Journal of Mediterranean Archaeology, Vol 18, No 2 (2005)

A Mesolithic Landscape in Greece: Testing a Site-Location Model in the Argolid at Kandia

Curtis Runnels, Eleni Panagopoulou, Priscilla Murray, Georgia Tsartsidou, Susan Allen, Kevin Mullen, Evangelos Tourloukis
Issued Date: 15 Mar 2007


A survey was conducted in southern Greece in 2003 to test a predictive Mesolithic site-location model. We selected the coastal region of Kandia in the Argolid because the present shoreline is near the position of the early Holocene shoreline (c. 9,000 to 10,500 Cal BP). Marine transgression brought the shoreline near its present position by 9,000 Cal BP, flooding low-lying areas and creating a dynamic system of wetlands fed by springs and rivers. Our model predicted that Mesolithic sites were preferentially associated with freshwater wetlands in coastal zones, especially those areas that have small caves and rockshelters (shallow caves formed by overhangs of rock) that provided shelter and had optimal access to plants and animals at the intersection of woodland and aquatic habitats.
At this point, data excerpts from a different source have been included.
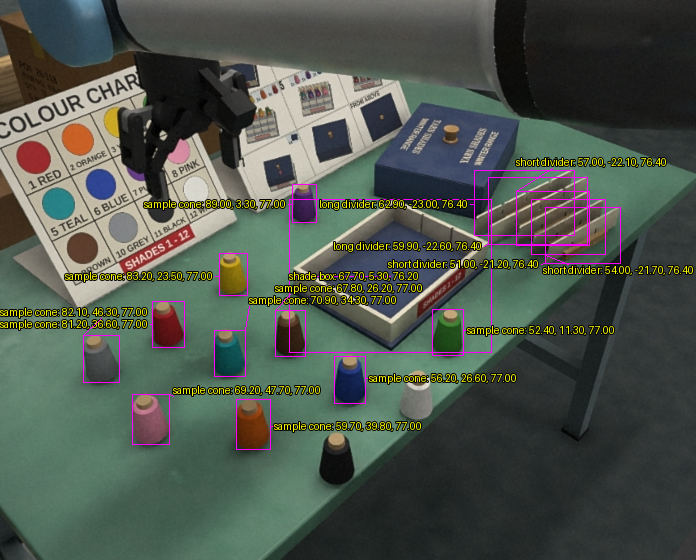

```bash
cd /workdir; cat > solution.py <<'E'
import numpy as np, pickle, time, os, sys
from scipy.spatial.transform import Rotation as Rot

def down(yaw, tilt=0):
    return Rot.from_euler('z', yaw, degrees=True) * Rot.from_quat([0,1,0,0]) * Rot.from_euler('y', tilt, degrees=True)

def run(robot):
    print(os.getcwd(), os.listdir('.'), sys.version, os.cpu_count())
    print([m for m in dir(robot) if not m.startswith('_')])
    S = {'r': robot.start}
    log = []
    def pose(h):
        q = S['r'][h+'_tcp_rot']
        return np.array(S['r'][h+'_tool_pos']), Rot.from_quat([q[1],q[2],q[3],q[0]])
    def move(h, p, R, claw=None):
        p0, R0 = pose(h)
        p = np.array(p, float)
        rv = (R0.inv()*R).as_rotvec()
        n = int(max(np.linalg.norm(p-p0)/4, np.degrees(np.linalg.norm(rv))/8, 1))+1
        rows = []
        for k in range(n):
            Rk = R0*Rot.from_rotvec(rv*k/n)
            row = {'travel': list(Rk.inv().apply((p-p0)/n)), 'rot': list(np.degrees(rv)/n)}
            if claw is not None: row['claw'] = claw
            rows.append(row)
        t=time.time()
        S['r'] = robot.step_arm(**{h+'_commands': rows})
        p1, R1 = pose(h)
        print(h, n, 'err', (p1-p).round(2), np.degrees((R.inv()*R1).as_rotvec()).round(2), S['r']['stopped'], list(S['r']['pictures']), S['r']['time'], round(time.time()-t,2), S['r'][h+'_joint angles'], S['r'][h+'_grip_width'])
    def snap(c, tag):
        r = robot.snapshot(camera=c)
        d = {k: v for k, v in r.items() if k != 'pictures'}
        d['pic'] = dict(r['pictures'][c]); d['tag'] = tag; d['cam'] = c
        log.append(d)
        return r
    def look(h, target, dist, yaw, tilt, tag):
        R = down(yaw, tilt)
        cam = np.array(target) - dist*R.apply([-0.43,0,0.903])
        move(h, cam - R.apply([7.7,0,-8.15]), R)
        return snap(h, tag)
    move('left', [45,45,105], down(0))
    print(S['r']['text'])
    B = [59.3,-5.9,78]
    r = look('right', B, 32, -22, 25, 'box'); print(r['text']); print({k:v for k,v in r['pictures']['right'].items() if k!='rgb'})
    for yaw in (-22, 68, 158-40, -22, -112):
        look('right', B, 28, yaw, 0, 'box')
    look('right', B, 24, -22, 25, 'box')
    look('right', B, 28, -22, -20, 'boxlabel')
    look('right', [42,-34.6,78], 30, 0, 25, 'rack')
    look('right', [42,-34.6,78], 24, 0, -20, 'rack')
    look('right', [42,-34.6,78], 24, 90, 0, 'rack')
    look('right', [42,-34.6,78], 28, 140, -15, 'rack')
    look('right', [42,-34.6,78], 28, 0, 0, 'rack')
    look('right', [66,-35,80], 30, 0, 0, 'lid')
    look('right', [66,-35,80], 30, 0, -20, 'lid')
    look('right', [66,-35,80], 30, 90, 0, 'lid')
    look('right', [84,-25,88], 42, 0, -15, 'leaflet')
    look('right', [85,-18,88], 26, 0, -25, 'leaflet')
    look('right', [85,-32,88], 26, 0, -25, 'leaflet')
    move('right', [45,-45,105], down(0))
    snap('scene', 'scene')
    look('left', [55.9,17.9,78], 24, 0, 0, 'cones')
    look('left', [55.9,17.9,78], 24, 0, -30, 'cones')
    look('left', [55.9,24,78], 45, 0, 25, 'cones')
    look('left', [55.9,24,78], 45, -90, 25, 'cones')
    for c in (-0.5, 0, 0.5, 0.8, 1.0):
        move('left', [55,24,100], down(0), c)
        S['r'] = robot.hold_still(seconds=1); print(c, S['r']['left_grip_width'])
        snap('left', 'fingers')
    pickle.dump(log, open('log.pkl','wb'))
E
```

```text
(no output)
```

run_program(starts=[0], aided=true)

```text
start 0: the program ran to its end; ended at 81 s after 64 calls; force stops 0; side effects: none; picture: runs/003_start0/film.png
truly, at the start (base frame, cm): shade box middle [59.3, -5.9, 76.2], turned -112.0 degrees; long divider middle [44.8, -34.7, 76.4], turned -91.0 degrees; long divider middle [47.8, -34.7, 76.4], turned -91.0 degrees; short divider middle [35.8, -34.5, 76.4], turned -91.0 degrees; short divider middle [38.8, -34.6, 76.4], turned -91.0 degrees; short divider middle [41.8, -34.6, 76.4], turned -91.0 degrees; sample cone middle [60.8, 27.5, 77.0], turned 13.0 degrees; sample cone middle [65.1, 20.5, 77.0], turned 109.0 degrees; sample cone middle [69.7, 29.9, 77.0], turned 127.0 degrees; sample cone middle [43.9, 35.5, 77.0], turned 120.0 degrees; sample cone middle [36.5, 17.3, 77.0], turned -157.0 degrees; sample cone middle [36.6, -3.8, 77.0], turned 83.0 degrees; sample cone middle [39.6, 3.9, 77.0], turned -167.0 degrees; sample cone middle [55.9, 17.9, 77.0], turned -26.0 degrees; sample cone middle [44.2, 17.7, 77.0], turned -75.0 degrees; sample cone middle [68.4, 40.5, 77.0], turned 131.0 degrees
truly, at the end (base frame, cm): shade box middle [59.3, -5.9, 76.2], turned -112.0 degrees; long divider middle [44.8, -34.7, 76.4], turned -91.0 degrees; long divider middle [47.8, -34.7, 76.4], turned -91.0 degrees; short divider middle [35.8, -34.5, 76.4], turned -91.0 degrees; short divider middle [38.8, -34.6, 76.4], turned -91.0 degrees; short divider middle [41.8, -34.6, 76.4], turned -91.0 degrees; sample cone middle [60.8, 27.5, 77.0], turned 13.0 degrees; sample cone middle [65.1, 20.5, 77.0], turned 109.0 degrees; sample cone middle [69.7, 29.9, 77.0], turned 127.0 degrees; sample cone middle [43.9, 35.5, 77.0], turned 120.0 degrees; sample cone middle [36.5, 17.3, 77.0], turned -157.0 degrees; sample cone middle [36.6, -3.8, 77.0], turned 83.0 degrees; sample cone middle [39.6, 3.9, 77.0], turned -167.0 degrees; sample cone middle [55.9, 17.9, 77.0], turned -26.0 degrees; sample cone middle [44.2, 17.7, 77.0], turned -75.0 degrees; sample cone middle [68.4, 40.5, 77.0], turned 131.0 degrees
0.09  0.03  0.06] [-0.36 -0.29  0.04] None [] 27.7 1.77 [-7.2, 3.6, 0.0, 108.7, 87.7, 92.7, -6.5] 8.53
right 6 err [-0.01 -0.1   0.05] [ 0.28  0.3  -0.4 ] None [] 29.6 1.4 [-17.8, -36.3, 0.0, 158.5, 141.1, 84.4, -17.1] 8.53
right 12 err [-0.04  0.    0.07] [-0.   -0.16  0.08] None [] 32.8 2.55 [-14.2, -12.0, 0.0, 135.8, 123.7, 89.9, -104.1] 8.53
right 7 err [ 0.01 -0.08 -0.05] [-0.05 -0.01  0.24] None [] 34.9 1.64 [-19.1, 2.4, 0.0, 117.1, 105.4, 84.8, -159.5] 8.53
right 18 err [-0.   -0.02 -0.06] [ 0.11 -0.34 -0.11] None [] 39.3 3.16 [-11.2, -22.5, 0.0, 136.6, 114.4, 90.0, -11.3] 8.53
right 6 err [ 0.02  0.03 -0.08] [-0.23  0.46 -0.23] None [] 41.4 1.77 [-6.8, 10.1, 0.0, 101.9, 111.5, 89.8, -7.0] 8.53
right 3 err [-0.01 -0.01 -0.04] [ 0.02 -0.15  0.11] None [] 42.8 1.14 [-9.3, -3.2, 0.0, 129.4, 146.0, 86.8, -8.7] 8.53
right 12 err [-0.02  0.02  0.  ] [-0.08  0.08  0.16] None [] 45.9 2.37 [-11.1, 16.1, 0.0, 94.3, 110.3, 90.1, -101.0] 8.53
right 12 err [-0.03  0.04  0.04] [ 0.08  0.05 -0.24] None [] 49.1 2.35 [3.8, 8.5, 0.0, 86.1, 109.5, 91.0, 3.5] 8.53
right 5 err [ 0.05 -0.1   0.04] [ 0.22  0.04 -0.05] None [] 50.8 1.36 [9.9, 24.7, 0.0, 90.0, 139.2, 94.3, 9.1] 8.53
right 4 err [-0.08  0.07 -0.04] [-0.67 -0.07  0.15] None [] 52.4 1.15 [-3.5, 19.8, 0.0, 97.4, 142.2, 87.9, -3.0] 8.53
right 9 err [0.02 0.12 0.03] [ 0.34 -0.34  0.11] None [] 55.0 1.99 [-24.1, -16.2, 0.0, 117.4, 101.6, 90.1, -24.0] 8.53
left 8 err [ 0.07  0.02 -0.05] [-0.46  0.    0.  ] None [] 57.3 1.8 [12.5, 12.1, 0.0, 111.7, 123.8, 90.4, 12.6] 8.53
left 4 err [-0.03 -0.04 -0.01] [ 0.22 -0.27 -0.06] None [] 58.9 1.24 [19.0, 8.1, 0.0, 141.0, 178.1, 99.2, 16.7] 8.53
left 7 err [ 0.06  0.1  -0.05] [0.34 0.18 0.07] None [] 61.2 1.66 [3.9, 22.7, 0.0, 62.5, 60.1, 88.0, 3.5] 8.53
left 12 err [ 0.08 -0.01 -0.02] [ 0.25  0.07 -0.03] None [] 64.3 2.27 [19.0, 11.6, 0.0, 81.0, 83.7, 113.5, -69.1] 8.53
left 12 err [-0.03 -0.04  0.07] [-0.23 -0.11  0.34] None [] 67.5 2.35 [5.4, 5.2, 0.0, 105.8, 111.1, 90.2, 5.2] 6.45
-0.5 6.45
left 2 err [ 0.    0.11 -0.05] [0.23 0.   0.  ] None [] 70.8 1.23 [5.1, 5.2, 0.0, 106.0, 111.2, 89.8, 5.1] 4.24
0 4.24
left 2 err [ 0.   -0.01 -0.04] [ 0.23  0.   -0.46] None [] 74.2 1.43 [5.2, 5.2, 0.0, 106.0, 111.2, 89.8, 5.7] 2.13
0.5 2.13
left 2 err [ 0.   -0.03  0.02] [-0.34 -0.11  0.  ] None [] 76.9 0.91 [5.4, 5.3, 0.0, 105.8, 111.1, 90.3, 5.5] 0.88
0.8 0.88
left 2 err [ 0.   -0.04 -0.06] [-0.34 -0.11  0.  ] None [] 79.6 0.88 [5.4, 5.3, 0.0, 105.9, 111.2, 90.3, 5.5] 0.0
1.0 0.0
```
Suitable caves and rockshelters (i.e. those large enough to have sheltered small bands of humans) were searched in an area of approximately 30 sq. km. Twenty-one sites with 1,713 associated lithic artifacts were recorded, 15 of which with microlithic assemblages of Mesolithic type are sites at the intersection between the higher elevations of the hinterland and the coastal wetlands. We interpret these Mesolithic sites as special activity sites or seasonally occupied residential sites that were part of a larger territory around the Argolic Gulf exploited by groups of foragers. This model is useful for the detection of Mesolithic sites in the eastern Mediterranean where similar environmental conditions existed in the early Holocene.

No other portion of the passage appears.